Disparos, fotografías para sobrevivir a la violencia

 

El documental Disparos (2018) de Rodrigo Hernández y Elpida Nikou quería llamarse así como metáfora naíf: confrontar el disparo de la cámara fotográfica de Jair Cabrera –el disparo de la cultura– contra los disparos de las armas y la violencia.

Por desgracia Disparos terminó aludiendo a la violencia real, la sigilosa que merodea al periodismo mexicano. Una emboscada del narcotráfico rompió la inocencia de Jair, lo obligó a buscar asilo en Europa y crear en Disparos un suspenso amargo: México es un país de reporteros que mueren asesinados, del que acaso es mejor huir.

Pero Disparos también funciona como desafío al estado de las cosas: se debe salir y retratar más gente, se deben recuperar las calles y contar sus historias, se debe remontar la protesta y recrear un país seguro.

De eso se trata Disparos. Sus creadores nos contaron cómo lo hicieron.

¿Cómo conocen a Jair y después cómo deciden que sea el personaje de su documental?

Elpida Nikou (EN): Habíamos escuchado sobre el taller de fotografía de Jesús Villaseca, nos llamó la atención porque sabemos que Iztapalapa es un lugar violento, donde no hay oferta para los jóvenes, por eso lo quisimos conocer. Nos encantó el proyecto y empezamos a seguir a varios alumnos. Jesús nos presentó a Jair, quien ya trabajaba como fotoperiodista. Nos encantó su personaje porque a través de él podíamos contar varias cosas: cómo se vive la violencia en estos barrios, cómo vive un chavo que intenta encontrar oportunidades a través de la fotografía; por eso Jair nos enganchó.

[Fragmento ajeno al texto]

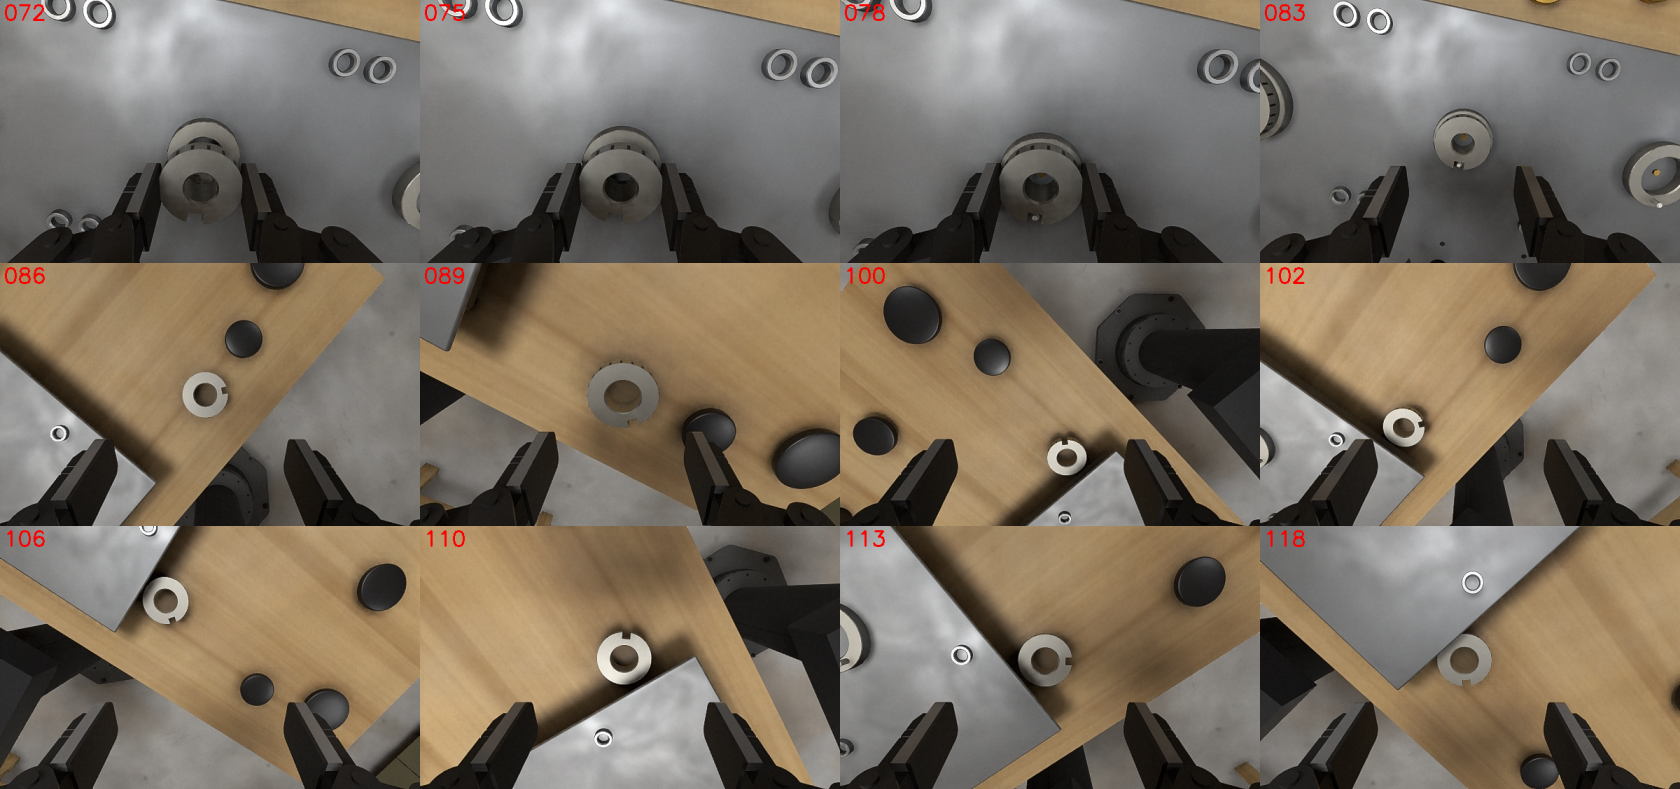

Rodrigo Hernández (RH): En algún momento pensamos hacer la historia a través de varios alumnos, luego nos dimos cuenta que era más fuerte seguir la trayectoria de Jair.

¿Cómo fue la experiencia de ir a un territorio con fama de peligroso, como Iztapalapa?

EN: Una va con prejuicios porque todo lo que oímos de estas zonas es malo y no es cierto, son zonas marginadas pero también con gente que lucha por sobrevivir. Pero para la gente que no es de allí es difícil llegar y grabar, necesitas ir con alguien del barrio y hacer confianza con ellos. En eso nos ayudaron Jesús y Jair.

El último tercio de la película, los hechos violentos que vive Jair en Guerrero, es una historia dura y parecería atenuar la primera parte, cuando se habla del barrio, de los amigos y el taller de Jesús, ¿qué problema les representaba como narrativa tener estas historias, una coyuntural, periodística y otra más “antropológica”?

RH: Para nosotros era importante contar la evolución de la violencia a través de alguien que cubría la fuente de la violencia. Queríamos empezar con un chico de barrio y cómo con su trabajo se extiende su participación: primero en la Ciudad de México y luego por todo el país. Lo que pasa en Guerrero es simbólico, pues por desgracia eso le pasa a buena parte de los periodistas que cubren violencia en México: se ven afectados por la misma violencia que están contando. Era difícil ese contraste, pero nosotros queríamos empezar desde ahí para contar una historia global: la violencia en México.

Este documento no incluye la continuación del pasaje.